Companies in the BancAlliance, a network of more than 200 community banks, can now offer their customers two of Silicon Valley’s latest commodities.

Digital lender Fundation Group LLC on March 1 announced a partnership with BancAlliance that would allow the consortium’s members access to a Fundation software platform, continuing a trend of increasing partnershipsbetween banks and digital lenders. It is the second major partnership for BancAlliance, which last year launched a joint venture with LendingClub Corp. BancAlliance also offers a commercial loan program led by an affiliated asset manager, Alliance Partners, that sources and underwrites opportunities for member banks.

LendingClub’s and Fundation’s product offerings are discrete and separate, with LendingClub offering consumer loans and Fundation focused on small business loans. Both partnerships are “co-branded” meaning the consumer will see a product pitch from the bank with phrasing such as “powered by” the digital lender.

A key difference between LendingClub’s and Fundation’s partnerships with BancAlliance is scope.

“The biggest difference is the LendingClub partnership is utilizing much more of the LendingClub consumer lending model, whereas in this case Fundation is acting more as a software vendor,” said Adam Hoehn, a director for BancAlliance.

However, Fundation is not purely a software provider. The company expects banks will also offer Fundation loans. For example, a customer could access the platform, enter the relevant details for a desired loan and receive offers from both the bank and Fundation.

CEO Sam Graziano said the platforms will be highly customizable among banks, so they could decide to not offer Fundation loans at all. Fundation loans are highly focused, targeting small business loans of less than $1 million that are not backed by collateral.

When talking about Fundation’s role, Graziano mentions software vending first and nonbank financing second. And because when the company does fund loans it does so with its own balance sheet, he rejects the label of marketplace lender.

“Our strategy is to be the leading partner to the banking system,” he said. “We’re going to do that through customized, bespoke relationships with large banks and then we’re going to do it for [smaller banks with] a more uniform, systematic approach like we’re doing here with BancAlliance.”
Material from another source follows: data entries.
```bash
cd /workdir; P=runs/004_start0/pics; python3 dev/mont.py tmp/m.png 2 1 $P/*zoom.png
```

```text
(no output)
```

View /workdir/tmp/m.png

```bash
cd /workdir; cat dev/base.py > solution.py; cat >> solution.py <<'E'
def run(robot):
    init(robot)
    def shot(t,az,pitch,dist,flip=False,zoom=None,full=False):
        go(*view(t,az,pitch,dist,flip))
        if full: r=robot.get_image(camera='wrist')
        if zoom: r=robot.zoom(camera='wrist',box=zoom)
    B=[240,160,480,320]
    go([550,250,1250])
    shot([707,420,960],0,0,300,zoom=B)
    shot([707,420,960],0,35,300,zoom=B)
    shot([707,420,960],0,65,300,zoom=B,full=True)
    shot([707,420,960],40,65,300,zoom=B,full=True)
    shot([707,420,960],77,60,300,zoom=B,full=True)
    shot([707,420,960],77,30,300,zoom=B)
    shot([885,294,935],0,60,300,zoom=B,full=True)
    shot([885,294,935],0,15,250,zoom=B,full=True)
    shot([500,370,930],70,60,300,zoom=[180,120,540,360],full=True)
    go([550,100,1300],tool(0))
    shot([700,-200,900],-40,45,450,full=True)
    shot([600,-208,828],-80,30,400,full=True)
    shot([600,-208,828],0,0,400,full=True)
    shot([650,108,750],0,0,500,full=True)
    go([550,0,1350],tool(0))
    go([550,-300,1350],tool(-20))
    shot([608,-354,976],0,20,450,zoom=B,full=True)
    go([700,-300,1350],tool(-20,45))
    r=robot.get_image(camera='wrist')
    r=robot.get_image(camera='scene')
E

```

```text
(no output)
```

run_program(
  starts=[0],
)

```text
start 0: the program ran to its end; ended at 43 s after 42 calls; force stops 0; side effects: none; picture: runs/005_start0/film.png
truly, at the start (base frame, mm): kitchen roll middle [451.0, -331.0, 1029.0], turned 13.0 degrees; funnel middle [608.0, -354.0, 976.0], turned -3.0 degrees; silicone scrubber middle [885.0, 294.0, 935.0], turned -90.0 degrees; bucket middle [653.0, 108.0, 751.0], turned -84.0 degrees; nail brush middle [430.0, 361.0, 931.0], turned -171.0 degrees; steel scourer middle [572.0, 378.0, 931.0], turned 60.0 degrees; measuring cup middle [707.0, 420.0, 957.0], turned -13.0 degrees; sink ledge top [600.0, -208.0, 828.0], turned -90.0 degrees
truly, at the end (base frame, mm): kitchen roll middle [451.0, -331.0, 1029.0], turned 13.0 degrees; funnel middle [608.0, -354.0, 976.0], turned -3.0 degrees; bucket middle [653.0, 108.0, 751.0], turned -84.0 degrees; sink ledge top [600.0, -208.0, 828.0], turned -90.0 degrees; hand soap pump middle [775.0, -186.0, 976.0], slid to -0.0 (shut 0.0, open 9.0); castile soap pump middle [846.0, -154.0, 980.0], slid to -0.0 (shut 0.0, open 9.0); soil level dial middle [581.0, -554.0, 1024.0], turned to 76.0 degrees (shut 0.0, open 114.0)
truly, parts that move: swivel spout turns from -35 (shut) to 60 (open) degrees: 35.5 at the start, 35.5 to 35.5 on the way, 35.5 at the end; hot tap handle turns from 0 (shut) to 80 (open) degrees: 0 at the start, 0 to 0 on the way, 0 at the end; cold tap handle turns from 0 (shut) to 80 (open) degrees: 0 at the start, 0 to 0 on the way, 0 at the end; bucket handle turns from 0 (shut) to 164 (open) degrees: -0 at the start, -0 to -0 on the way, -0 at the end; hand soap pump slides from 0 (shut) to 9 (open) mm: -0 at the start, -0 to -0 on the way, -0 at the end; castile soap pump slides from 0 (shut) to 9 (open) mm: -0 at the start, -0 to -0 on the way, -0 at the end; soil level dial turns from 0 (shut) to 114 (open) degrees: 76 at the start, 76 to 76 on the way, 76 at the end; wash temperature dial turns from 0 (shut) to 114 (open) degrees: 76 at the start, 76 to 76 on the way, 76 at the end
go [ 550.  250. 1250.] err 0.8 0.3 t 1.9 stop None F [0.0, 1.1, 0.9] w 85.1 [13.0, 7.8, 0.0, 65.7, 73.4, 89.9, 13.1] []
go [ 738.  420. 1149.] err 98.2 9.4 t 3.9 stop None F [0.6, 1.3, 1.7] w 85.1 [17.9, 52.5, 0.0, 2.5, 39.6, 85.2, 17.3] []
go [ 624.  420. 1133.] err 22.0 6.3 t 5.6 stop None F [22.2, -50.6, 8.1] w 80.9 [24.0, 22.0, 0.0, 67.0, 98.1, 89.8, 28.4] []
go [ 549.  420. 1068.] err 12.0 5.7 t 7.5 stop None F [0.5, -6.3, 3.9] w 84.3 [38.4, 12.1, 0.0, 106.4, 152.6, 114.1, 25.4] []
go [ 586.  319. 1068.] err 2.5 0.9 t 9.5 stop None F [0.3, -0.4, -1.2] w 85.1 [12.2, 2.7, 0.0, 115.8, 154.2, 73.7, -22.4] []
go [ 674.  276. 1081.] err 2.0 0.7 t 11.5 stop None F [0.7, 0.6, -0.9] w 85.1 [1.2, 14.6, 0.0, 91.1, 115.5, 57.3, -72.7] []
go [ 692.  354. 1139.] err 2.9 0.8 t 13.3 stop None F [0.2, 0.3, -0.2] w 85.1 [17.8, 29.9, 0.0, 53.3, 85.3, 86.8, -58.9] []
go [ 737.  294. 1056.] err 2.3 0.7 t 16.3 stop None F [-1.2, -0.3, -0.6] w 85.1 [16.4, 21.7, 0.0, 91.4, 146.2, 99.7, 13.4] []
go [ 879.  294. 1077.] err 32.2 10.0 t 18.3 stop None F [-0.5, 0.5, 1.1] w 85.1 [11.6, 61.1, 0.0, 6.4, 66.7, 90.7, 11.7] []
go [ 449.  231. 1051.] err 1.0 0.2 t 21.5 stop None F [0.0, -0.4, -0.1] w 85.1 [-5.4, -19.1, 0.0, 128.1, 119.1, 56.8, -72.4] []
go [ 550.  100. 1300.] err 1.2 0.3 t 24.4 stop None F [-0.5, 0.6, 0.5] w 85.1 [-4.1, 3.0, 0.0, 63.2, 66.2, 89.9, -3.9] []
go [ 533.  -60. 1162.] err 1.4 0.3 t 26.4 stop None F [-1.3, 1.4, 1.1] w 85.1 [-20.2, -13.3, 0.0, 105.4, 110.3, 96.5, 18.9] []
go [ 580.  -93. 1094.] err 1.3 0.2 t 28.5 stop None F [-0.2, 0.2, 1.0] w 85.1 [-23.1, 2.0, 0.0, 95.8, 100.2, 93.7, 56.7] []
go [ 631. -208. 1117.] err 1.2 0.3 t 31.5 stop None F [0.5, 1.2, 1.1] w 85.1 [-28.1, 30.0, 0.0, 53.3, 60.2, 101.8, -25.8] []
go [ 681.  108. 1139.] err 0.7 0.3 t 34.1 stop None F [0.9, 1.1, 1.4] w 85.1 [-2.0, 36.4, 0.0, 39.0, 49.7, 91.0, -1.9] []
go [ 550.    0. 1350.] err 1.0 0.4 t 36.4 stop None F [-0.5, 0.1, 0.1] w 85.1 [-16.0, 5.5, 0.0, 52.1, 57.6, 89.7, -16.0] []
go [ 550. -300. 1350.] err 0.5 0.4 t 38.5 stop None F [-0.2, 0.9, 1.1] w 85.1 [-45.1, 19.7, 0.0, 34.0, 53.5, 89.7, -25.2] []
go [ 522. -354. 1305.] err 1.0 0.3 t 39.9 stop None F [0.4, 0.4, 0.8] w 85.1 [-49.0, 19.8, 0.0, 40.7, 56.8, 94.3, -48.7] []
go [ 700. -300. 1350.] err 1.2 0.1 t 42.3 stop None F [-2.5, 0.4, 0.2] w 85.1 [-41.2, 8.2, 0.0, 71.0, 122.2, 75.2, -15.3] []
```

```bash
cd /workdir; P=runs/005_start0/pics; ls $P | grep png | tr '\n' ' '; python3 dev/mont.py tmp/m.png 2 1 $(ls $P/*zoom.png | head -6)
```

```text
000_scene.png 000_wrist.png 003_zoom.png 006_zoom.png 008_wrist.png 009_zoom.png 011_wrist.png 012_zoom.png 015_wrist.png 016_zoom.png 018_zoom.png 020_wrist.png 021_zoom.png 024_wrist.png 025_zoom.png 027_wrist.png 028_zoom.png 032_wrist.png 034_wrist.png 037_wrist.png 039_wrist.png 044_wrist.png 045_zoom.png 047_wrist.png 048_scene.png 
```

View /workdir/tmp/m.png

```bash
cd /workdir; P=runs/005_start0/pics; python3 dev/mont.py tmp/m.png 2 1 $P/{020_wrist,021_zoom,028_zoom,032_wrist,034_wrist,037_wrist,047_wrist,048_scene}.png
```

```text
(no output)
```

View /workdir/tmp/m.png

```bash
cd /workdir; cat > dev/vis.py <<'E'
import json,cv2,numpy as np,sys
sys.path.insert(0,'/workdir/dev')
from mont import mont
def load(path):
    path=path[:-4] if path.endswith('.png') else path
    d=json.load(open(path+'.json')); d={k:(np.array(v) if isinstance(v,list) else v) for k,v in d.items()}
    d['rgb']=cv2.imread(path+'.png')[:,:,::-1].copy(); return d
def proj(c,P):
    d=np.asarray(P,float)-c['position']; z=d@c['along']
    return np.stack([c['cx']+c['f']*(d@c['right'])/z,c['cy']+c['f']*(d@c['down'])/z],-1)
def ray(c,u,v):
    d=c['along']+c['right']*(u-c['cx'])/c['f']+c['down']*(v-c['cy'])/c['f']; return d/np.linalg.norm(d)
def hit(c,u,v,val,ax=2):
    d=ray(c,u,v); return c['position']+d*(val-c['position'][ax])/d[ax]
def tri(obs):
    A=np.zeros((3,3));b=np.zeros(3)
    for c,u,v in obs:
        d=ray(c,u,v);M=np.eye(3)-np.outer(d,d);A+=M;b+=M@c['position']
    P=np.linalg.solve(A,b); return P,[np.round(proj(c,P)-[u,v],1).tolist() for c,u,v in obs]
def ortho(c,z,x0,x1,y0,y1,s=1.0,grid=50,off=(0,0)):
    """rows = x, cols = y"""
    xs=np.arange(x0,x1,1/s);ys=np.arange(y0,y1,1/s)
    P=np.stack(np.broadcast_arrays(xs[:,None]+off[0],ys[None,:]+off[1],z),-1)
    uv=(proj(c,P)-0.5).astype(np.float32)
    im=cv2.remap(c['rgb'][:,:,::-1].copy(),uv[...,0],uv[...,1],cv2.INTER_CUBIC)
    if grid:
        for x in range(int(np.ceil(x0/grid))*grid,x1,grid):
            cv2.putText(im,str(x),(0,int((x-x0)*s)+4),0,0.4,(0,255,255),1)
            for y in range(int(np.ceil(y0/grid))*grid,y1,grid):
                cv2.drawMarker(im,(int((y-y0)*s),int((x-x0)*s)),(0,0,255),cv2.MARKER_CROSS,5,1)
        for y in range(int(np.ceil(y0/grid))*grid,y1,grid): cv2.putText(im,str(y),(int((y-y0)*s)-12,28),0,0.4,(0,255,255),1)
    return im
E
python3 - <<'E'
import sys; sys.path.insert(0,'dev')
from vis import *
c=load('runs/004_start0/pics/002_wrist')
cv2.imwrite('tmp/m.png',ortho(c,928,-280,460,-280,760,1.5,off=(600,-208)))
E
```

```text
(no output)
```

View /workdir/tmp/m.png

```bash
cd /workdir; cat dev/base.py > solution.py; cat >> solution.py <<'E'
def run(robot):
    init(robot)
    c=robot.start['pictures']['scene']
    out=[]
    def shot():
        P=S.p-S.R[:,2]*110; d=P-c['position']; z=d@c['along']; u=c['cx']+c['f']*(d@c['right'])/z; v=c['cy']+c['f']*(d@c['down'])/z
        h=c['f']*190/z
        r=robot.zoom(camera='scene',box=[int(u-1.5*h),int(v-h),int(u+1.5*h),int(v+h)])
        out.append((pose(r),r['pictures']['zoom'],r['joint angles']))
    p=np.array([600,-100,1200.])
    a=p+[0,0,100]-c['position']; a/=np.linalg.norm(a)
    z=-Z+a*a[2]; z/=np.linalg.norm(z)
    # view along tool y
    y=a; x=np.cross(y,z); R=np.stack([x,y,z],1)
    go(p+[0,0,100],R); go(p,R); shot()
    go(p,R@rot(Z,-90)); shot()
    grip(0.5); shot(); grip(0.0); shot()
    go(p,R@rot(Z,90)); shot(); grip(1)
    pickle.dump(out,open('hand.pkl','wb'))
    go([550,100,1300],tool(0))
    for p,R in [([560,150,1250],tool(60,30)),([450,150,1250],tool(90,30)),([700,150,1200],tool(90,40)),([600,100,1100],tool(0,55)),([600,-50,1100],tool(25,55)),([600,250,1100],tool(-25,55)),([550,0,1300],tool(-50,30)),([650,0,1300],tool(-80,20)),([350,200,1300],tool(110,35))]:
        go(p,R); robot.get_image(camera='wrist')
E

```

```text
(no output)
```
The company last year announced a partnership with Regions Financial Corp., and Graziano said the company would gladly custom design a new platform for any similarly sized banks. However, developing such custom sites for smaller community banks can be tough from a cost perspective, he said. The platforms available to BancAlliance members will be customizable for which products banks present but consistent enough that Fundation does not need to develop a new platform for each bank.

Eventually, Graziano said the BancAlliance platforms will offer new products over time, starting with other areas of need for small businesses such as loans guaranteed by the Small Business Administration. He said the platform would only offer one company per product offering.

“This is not going to be a competitive marketplace,” Graziano said. “Any lender that gets added will need to meet a very high bar of their ability to be a material vendor of the banking system, and that’s a very different bar than just participating in the nonbank finance market broadly.”

Even if banks do not wish to offer Fundation products or any other third-party products, the platform collects and delivers data in a way that reduces underwriting costs, Graziano and BancAlliance’s Hoehn said.

With the LendingClub partnership, BancAlliance members exclusively offer access to the LendingClub product, as opposed to offering other products, Hoehn said. Each community bank has initial access to invest in the loans their customers seek on the platform, but the loan is still originated by LendingClub’s model.

LendingClub CEO Renaud Laplanche said the Fundation partnership was a welcome development and would not represent a competitive pressure since it had a different focus. While the BancAlliance-Fundation partnership just launched — meaning banks have yet to sign up — the joint venture with LendingClub was announced in February 2015. Neither Laplanche nor Hoehn were willing to offer numbers of banks who have signed up for the LendingClub partnership, but they said traction has been strong.

“We have new banks signing up every quarter. I’d say it’s been a very successful partnership,” Laplanche said, highlighting the marketing efficiency of using both LendingClub’s brand and the bank’s brand, similar to the Fundation partnership. “The LendingClub brand is all about innovation, being consumer friendly and portable. But it’s new and a lot of people are not familiar with it. On the flipside, the bank’s brand is very reassuring and familiar, so I think the combination of these two is very powerful.”